De acordo com a apuração, as notas falsas teriam duas funções dentro do esquema. A primeira seria encobrir a comercialização de madeira vendida irregularmente pelas empresas ligadas aos investigados. Ao emitir os documentos, a companhia de fachada daria a impressão de que o produto havia sido adquirido e negociado dentro das regras.

A segunda finalidade seria tributária. As notas permitiriam que as empresas do grupo registrassem créditos fiscais que, segundo a polícia, não existiam de fato. Esses valores seriam usados para reduzir artificialmente o imposto devido, gerando uma suposta sonegação de mais de R$ 5,8 milhões.

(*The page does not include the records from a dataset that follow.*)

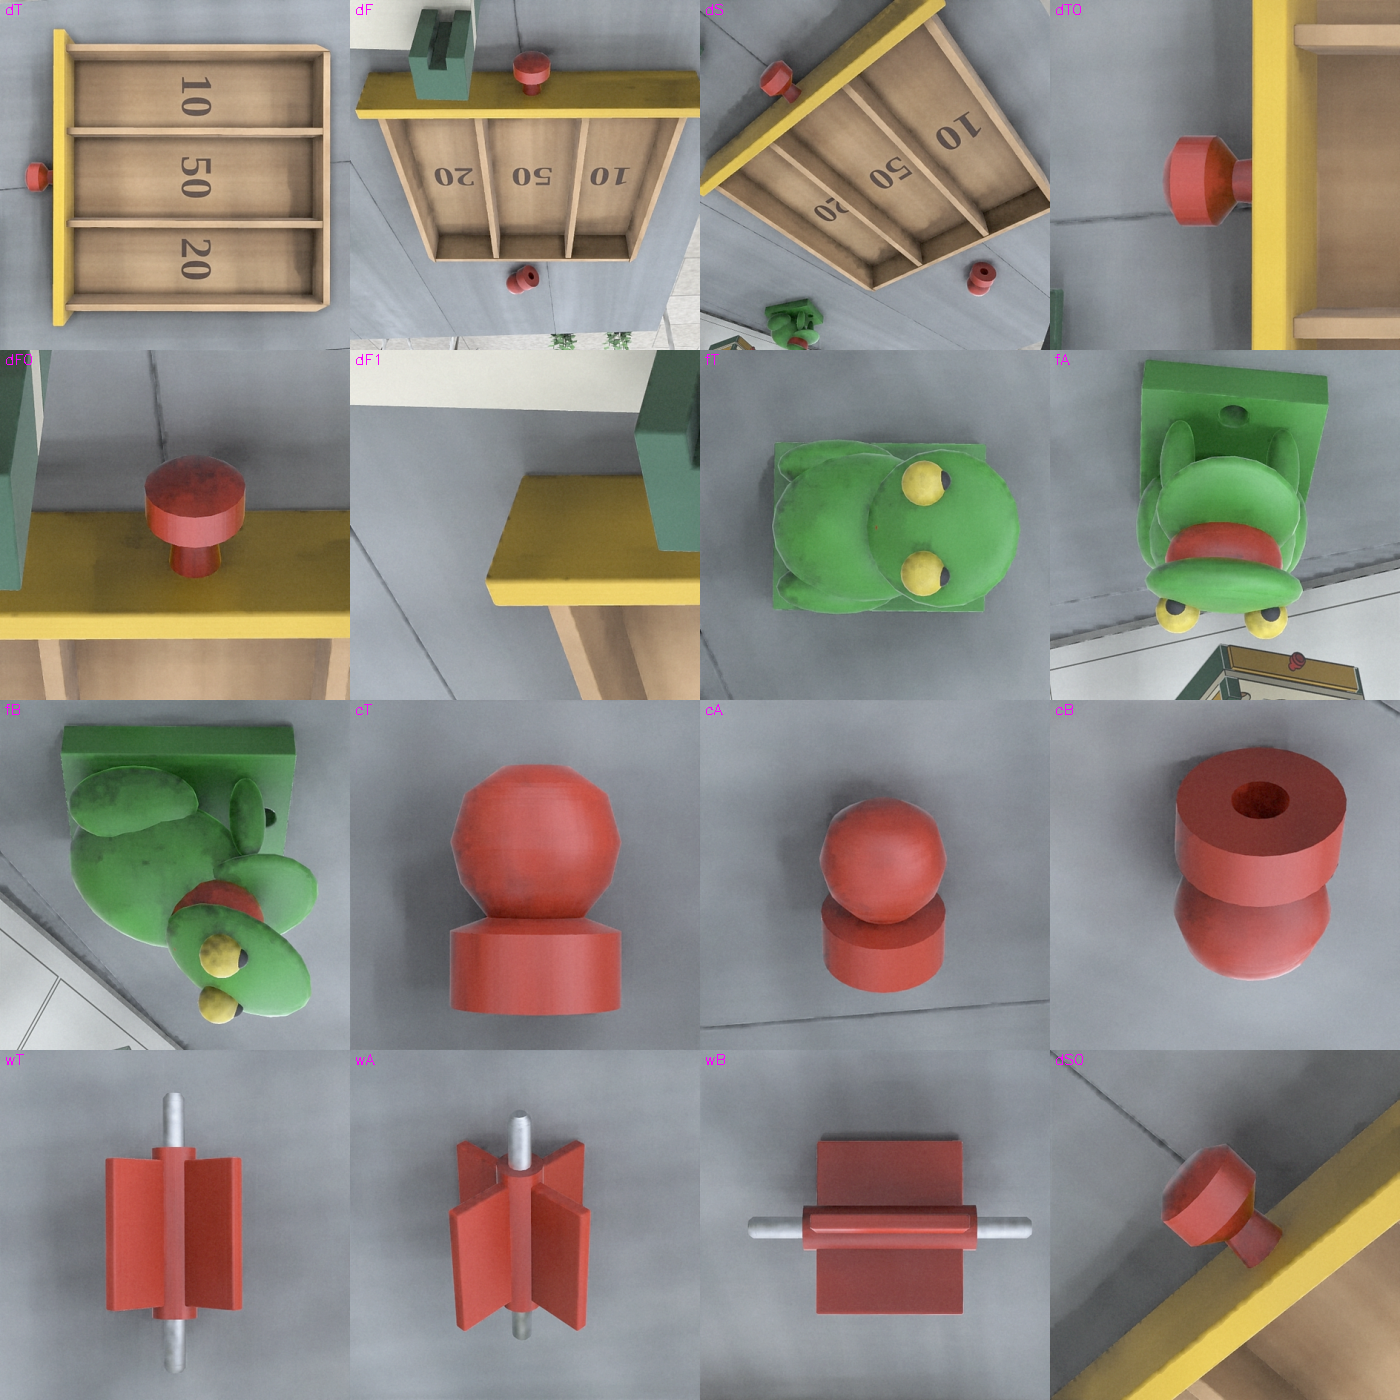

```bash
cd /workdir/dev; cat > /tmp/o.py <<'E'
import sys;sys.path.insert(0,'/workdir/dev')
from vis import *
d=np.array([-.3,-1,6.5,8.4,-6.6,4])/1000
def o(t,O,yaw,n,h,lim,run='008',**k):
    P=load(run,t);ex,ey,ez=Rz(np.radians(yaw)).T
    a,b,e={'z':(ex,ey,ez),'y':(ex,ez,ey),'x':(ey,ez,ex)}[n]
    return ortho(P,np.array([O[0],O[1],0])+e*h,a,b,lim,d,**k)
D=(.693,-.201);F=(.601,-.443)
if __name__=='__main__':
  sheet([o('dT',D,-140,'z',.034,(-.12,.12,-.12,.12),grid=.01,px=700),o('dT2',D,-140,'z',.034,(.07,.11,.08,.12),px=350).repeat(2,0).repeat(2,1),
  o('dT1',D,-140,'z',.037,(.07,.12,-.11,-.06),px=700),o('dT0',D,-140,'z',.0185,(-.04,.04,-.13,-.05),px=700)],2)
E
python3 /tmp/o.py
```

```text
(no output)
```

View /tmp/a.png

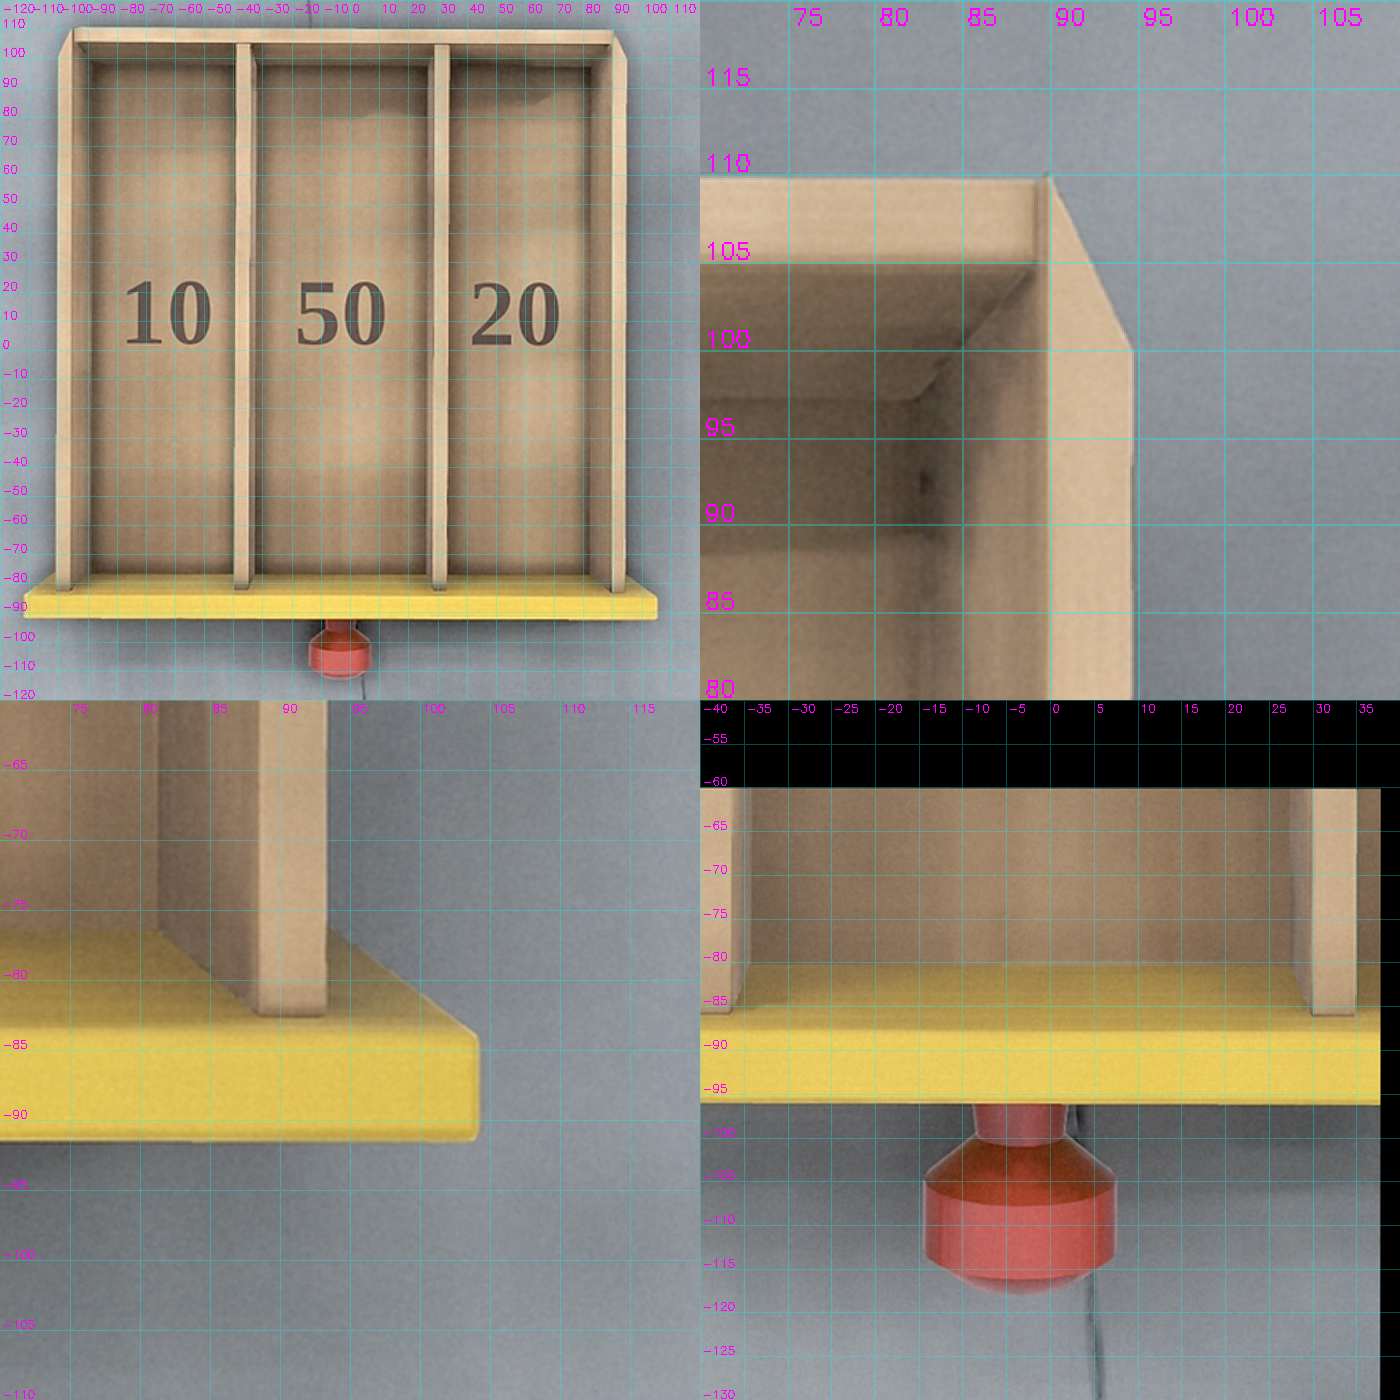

A Receita do Distrito Federal identificou as irregularidades e autuou a empresa. Com o avanço das investigações, a Polícia Civil passou a apurar quem comandava de fato a estrutura e como os documentos fiscais circulavam entre as madeireiras.

Investigados

A PCDF informou ainda que os empresários apontados como verdadeiros responsáveis pela empresa fantasma já foram autuados pelo Instituto Brasileiro do Meio Ambiente e dos Recursos Naturais Renováveis (Ibama).

Eles também respondem por crime ambiental relacionado à comercialização ilegal de madeira. Para os investigadores, esse histórico reforça a suspeita de que a estrutura fiscal teria sido montada para conferir aparência regular à venda do material de origem ilícita nos estabelecimentos da família.

A Polícia Civil, no entanto, ainda busca reunir novas provas, detalhar a participação de cada investigado e esclarecer todo o funcionamento do esquema. Os mandados cumpridos nesta sexta têm como objetivo localizar documentos, equipamentos eletrônicos e outros elementos que possam confirmar a emissão das notas fiscais falsas e a ligação entre as empresas.

Bloqueio de R$ 5,8 milhões

Além das buscas, a Justiça determinou o bloqueio de R$ 5,8 milhões em bens e valores ligados aos investigados. A quantia corresponde ao montante estimado da sonegação fiscal apurada até o momento.

Os suspeitos são investigados pelos crimes de sonegação fiscal, associação criminosa e falsidade ideológica. Caso sejam condenados pelas três acusações, as penas máximas somadas podem chegar a 13 anos de prisão.

O nome Blackwood faz uma associação entre a palavra inglesa para madeira e a expressão “mercado negro”, em referência ao comércio clandestino do produto que estaria por trás do esquema.